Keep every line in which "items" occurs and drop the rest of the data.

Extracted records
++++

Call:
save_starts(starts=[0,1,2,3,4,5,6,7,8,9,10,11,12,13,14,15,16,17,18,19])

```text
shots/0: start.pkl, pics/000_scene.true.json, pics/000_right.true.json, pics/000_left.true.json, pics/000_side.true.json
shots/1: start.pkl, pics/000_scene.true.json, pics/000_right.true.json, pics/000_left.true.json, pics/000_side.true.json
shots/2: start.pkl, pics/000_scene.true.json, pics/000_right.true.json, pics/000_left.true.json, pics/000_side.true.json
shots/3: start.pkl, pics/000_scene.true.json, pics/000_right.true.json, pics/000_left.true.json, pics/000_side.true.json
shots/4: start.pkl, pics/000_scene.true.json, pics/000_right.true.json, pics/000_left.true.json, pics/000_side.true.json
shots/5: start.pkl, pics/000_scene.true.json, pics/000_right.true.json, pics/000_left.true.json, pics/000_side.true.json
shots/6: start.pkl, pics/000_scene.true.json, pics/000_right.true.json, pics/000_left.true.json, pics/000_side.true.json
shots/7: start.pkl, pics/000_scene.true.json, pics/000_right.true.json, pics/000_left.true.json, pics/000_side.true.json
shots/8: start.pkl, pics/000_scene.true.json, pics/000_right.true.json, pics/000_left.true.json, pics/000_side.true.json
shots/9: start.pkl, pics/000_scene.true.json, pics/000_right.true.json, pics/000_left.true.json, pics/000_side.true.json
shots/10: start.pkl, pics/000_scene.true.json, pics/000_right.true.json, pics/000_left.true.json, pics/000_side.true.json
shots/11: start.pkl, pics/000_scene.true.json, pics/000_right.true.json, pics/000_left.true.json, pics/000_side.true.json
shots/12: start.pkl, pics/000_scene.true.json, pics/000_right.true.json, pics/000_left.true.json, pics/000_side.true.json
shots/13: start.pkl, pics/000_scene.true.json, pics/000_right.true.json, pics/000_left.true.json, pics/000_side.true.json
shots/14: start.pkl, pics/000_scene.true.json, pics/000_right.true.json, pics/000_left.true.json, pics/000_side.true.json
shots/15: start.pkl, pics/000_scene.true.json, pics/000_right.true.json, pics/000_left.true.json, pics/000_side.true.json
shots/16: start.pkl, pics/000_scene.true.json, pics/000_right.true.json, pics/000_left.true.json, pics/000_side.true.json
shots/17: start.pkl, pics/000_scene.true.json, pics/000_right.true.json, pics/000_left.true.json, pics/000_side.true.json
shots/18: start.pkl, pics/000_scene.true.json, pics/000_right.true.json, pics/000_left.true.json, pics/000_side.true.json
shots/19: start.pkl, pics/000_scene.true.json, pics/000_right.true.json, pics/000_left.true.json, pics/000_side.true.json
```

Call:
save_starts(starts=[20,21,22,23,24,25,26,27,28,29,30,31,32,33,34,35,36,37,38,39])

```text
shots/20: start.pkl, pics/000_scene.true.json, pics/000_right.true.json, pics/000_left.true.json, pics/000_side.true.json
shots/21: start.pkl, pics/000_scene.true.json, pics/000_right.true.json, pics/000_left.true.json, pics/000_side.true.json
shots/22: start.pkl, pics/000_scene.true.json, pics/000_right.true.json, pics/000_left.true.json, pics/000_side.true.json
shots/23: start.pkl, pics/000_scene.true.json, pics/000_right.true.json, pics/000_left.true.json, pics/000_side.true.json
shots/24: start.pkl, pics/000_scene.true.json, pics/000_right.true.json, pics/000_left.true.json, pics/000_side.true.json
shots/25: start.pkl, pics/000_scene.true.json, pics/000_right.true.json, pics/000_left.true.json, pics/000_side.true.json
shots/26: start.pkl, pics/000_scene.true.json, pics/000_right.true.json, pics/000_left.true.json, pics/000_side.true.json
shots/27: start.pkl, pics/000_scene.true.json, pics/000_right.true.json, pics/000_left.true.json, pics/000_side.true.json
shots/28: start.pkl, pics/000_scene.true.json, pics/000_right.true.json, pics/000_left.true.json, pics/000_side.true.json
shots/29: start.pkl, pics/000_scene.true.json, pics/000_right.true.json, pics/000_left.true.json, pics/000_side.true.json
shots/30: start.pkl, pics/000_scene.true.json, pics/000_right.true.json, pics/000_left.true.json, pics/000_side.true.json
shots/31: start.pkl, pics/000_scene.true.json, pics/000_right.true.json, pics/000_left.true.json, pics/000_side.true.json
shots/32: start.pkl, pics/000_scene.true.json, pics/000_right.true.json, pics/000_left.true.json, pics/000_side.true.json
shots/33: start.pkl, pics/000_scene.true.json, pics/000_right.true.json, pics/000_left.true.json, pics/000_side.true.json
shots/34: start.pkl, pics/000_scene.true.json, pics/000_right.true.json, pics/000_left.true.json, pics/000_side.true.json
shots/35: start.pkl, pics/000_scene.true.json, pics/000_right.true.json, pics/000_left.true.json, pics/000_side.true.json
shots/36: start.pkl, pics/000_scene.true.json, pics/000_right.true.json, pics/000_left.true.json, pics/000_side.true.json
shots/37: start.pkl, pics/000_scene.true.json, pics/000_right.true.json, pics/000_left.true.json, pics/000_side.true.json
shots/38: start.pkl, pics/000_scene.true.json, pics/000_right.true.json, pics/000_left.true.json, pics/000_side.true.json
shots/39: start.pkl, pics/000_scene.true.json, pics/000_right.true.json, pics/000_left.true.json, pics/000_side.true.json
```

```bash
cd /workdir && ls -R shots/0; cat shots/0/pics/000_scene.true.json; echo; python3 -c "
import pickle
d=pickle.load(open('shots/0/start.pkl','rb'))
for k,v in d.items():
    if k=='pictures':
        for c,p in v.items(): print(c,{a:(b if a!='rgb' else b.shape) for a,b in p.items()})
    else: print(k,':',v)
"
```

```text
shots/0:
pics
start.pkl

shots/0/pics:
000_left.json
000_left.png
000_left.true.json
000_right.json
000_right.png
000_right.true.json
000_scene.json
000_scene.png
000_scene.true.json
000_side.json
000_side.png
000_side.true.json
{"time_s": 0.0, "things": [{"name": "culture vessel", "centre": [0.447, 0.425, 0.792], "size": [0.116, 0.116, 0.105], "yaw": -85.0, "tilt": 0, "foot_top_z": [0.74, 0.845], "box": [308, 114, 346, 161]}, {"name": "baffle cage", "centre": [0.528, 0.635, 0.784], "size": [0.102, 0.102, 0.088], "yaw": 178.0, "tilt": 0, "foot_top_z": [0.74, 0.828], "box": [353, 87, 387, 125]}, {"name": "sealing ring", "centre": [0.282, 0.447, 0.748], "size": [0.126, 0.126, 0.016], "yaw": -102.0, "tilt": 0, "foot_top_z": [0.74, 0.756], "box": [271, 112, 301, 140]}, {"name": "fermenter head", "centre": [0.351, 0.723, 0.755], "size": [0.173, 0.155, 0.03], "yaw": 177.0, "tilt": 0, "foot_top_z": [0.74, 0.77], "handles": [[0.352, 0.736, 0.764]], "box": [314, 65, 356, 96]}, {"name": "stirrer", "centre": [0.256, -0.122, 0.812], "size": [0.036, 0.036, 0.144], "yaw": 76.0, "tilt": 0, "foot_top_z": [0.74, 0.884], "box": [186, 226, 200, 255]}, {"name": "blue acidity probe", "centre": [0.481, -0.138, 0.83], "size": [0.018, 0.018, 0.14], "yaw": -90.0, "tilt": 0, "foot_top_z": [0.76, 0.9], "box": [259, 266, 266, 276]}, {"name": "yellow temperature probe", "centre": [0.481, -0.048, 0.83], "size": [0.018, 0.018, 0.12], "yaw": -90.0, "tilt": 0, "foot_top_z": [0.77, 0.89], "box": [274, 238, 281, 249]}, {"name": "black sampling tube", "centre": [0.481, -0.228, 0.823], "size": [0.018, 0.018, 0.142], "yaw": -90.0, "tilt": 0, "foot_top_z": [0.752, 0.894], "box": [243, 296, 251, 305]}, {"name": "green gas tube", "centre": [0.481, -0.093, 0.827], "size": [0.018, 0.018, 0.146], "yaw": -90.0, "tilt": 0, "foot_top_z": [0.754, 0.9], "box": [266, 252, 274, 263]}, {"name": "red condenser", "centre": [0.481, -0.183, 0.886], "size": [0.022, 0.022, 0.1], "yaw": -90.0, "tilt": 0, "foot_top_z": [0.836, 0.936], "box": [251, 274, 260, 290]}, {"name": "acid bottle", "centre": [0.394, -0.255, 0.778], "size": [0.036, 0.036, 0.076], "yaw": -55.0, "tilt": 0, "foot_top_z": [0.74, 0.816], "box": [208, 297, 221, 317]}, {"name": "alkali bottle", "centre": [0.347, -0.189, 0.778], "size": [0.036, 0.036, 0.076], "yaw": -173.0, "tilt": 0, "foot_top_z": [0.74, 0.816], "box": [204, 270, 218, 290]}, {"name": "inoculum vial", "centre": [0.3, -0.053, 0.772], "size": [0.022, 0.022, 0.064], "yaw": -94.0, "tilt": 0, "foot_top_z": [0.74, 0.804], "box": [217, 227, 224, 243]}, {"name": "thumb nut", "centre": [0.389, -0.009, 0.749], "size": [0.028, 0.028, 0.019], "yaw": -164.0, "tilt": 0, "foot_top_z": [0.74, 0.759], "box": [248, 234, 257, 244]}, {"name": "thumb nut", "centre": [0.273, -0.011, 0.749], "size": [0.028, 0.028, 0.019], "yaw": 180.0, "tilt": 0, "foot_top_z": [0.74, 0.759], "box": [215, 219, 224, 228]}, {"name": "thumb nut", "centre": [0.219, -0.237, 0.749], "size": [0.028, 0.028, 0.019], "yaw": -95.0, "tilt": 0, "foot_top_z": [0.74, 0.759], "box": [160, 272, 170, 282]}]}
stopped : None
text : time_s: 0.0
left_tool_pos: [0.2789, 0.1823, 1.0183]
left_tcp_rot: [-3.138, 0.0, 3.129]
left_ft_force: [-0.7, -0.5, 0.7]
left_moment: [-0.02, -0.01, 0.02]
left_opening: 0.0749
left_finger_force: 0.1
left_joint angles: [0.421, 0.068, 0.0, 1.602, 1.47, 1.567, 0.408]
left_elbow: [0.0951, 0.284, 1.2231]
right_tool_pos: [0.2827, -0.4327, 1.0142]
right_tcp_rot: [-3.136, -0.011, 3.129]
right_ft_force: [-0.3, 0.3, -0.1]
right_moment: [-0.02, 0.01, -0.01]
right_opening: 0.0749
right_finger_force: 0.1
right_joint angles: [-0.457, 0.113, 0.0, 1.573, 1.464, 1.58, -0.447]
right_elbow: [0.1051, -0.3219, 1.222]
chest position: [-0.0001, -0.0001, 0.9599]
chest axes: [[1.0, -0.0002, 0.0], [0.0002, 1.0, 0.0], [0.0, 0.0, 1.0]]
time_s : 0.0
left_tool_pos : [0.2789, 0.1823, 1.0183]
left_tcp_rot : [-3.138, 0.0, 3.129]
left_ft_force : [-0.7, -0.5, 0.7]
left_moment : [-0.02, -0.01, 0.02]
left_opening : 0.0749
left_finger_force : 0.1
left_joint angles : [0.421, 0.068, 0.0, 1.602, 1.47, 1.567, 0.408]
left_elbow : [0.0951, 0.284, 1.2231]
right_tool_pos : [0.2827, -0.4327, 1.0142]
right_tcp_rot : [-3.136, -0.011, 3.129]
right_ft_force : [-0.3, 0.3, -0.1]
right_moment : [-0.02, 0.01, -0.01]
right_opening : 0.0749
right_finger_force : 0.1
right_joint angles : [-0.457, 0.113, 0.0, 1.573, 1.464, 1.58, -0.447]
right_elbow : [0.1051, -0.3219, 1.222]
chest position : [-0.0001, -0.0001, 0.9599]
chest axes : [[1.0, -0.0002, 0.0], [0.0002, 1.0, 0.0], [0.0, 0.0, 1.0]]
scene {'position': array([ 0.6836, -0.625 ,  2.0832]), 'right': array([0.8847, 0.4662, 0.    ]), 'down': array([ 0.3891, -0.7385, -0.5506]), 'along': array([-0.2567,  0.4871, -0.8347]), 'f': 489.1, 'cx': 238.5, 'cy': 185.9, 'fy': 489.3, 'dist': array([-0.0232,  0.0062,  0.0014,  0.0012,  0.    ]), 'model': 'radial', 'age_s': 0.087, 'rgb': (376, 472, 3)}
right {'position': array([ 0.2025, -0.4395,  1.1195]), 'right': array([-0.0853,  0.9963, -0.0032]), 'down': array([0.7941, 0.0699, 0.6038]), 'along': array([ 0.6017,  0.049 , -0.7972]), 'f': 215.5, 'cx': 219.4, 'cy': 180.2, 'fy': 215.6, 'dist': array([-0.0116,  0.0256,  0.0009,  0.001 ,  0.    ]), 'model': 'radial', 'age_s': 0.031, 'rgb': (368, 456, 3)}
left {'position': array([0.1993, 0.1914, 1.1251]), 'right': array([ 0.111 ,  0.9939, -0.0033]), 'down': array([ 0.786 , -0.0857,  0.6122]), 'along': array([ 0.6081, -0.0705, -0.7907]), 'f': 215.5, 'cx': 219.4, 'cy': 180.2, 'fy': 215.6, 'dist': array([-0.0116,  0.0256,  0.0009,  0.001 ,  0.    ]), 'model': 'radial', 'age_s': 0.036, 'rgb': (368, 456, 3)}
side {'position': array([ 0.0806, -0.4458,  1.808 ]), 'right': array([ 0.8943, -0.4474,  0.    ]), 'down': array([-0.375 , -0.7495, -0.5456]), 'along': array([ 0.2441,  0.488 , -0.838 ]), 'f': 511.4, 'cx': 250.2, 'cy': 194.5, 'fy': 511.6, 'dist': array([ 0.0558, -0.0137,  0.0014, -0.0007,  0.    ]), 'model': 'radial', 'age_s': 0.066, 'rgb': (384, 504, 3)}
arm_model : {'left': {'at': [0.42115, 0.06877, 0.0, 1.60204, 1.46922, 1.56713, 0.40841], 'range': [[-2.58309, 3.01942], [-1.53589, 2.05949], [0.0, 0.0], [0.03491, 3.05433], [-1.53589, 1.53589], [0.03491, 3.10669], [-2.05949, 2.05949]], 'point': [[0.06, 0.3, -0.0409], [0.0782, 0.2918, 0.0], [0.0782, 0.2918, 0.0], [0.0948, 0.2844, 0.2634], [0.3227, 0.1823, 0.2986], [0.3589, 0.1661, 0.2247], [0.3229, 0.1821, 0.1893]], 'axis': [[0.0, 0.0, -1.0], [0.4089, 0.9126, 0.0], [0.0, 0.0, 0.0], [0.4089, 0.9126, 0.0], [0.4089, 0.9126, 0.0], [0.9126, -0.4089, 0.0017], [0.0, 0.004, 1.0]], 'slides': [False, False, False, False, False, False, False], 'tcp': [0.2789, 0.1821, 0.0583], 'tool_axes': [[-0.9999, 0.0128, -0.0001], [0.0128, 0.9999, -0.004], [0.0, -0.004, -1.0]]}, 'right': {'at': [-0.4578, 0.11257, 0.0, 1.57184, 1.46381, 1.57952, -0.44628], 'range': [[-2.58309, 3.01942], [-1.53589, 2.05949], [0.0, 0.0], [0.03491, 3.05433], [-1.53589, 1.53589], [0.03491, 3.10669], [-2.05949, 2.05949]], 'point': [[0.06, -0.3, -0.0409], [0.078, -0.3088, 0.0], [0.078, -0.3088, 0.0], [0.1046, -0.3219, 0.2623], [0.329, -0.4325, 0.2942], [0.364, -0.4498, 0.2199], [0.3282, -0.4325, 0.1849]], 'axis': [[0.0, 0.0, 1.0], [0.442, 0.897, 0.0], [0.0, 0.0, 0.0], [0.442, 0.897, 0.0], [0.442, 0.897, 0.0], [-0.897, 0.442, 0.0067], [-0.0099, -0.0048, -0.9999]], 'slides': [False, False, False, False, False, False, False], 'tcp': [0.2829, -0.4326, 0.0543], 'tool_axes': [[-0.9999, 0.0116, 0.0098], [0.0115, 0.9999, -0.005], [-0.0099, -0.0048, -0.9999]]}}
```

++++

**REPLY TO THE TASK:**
for k,v in d.items():
        for c,p in v.items(): print(c,{a:(b if a!='rgb' else b.shape) for a,b in p.items()})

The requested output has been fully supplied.